When in the raised position, with the coil assembly fully inserted in to the U-shape channel, the needle bar is subject to rapid movement using the linear motor. This changes the position of the needle bar, if required by the pattern commands, usually by an integer number of gauge jumps (that is an integer number times the distance between each needle). Some patterns require needle bar shifts by other non- integer distances such as in DSP as will be recognised by those skilled in the art of tufted carpet design.

The motive force available from the motor is at a

maximum in this raised condition. The motion of the linear motor is controlled by a servo amplifier and position control system offering the features of velocity and acceleration feed-forward. These last two characteristics ensure that the motion of the needle bar 9 has little position over shoot. This optimum combination of these control settings minimises the overall duration of the needle bar motion. The tightly coupled nature of the structure ensures that the position measurement of the servo control system accurately reflects that of the sliding needle bar with no lost motion or slack as in previous machines.

An alternative arrangement of linear motor is shown in Fig. 6. In many respects, this example is similar that shown in the other figures and the same reference numerals have been used, where appropriate, to designate the same components.

The difference between this example and that previously described is essentially that the part with the coils which is fixed to the housing 1 is now the U-shape channel while the magnets are within this U- shape channel.

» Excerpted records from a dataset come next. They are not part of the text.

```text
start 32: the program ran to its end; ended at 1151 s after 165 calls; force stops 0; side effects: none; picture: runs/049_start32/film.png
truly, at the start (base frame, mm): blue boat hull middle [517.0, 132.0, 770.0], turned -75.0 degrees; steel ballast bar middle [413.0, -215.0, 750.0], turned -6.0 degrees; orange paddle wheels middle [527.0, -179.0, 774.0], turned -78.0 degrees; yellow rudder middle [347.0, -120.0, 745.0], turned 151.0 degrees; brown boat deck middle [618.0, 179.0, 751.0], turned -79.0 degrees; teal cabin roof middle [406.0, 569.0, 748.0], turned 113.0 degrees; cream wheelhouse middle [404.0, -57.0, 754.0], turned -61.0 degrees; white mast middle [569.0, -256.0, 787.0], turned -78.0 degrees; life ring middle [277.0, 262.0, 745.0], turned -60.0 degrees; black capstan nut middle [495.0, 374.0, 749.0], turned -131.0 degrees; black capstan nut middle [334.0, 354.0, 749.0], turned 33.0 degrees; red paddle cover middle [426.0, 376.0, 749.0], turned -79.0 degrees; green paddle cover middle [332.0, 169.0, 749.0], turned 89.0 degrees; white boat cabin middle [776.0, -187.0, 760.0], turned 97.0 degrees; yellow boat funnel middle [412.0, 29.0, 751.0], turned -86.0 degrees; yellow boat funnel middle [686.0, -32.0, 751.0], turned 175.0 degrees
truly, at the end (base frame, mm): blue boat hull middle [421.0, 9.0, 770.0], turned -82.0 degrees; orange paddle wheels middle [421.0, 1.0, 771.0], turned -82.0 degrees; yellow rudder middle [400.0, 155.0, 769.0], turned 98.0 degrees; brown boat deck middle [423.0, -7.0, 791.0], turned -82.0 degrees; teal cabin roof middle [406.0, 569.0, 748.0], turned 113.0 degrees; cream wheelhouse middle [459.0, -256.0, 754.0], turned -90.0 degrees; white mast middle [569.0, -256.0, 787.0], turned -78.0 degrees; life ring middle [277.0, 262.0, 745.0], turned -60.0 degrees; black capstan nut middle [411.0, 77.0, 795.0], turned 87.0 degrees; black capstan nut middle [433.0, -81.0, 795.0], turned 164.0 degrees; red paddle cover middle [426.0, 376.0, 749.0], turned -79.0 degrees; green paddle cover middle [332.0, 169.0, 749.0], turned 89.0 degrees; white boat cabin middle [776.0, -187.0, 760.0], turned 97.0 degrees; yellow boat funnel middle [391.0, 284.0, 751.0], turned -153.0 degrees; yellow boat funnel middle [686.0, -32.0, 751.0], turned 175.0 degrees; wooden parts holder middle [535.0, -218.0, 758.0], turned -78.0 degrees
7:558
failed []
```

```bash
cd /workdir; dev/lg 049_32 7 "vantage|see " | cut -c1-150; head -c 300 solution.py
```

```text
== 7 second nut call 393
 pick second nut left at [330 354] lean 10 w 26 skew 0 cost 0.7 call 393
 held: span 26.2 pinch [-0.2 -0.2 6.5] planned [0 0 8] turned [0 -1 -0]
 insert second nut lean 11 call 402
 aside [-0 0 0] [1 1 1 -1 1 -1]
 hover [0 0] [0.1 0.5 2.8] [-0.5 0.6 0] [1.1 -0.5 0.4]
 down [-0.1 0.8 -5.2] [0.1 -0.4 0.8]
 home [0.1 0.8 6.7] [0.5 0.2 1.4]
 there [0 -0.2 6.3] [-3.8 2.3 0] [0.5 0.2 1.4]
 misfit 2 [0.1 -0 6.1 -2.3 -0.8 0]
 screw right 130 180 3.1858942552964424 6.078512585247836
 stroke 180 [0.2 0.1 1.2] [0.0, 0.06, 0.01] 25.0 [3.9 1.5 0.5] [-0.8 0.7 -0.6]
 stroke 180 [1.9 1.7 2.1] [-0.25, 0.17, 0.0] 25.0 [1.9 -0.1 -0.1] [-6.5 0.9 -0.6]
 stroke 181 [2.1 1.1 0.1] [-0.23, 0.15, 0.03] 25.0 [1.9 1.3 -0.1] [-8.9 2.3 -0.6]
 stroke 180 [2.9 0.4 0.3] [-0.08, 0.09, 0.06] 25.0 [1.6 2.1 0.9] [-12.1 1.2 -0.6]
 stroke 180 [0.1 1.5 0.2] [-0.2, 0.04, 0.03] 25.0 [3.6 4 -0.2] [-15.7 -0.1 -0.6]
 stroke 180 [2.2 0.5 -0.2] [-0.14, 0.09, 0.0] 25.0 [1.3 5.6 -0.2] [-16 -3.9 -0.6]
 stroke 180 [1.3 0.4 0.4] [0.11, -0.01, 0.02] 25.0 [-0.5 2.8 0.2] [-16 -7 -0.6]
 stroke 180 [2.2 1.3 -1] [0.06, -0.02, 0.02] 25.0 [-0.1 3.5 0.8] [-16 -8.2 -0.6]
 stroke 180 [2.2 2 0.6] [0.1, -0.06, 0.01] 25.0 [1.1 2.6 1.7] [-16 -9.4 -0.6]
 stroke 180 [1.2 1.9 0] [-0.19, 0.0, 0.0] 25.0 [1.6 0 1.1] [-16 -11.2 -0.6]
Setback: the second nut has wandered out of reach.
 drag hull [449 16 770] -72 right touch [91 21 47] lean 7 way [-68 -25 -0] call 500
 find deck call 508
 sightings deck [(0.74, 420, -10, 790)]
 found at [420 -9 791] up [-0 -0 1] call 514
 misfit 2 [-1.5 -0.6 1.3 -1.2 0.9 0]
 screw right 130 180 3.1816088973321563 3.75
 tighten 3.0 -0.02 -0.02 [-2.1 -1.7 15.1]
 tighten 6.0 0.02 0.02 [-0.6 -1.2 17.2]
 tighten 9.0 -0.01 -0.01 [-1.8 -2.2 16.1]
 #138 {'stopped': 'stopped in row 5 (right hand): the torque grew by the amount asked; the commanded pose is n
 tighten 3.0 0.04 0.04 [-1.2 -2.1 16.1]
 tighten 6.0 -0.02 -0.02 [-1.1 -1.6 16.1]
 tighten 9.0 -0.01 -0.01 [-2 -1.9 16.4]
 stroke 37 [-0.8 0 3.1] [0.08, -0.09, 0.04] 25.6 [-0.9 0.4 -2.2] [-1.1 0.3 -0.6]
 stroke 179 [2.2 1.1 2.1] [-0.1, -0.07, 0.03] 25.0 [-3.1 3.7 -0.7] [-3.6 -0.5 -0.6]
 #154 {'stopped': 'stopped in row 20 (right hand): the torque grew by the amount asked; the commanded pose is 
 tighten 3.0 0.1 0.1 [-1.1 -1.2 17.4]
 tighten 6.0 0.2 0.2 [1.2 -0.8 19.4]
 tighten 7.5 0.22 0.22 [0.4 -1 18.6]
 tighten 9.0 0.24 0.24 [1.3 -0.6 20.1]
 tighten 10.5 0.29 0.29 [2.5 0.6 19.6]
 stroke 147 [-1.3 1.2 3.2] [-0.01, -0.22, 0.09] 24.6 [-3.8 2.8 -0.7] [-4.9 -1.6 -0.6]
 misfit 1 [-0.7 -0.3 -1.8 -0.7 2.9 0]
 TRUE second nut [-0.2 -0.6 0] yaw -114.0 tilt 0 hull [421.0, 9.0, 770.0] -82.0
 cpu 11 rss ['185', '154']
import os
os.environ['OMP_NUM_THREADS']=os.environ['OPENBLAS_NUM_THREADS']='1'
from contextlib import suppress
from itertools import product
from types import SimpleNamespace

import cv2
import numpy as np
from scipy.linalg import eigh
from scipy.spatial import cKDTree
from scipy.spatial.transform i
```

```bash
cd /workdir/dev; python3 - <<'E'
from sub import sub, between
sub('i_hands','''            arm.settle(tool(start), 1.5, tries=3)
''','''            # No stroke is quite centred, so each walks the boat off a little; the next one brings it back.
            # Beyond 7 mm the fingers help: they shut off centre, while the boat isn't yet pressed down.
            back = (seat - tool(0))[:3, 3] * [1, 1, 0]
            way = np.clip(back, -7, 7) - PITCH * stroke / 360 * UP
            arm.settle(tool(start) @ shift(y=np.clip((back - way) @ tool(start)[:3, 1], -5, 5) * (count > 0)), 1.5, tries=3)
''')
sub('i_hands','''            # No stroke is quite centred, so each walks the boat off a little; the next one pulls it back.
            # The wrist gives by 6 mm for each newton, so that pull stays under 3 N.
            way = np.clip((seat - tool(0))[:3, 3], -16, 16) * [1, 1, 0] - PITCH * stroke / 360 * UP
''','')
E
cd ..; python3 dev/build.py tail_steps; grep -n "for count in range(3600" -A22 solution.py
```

More particularly, the fixed part 115 of the linear motor has a plurality of coils 115A fixed to the inside of a downwardly opening U-shape channel 115B which is fixed at its top end to housing 1. The sliding part 114 comprising a mounting part 114A arranged to slide on two of the guide bars 12 and to which a needle bar 9 is mounted. A set of magnets 114B project upwardly from the mounting part 114A into the U-shape channel 115B between the coil assemblies 115A. An air gap (not shown in Fig. 6) is provided between the magnets and coils. The set of magnets 114B has the same alternating configuration as that shown in Fig. 4, and co-operates with the coils 115A which are correspondingly arranged in order to drive the needle bar 9 laterally.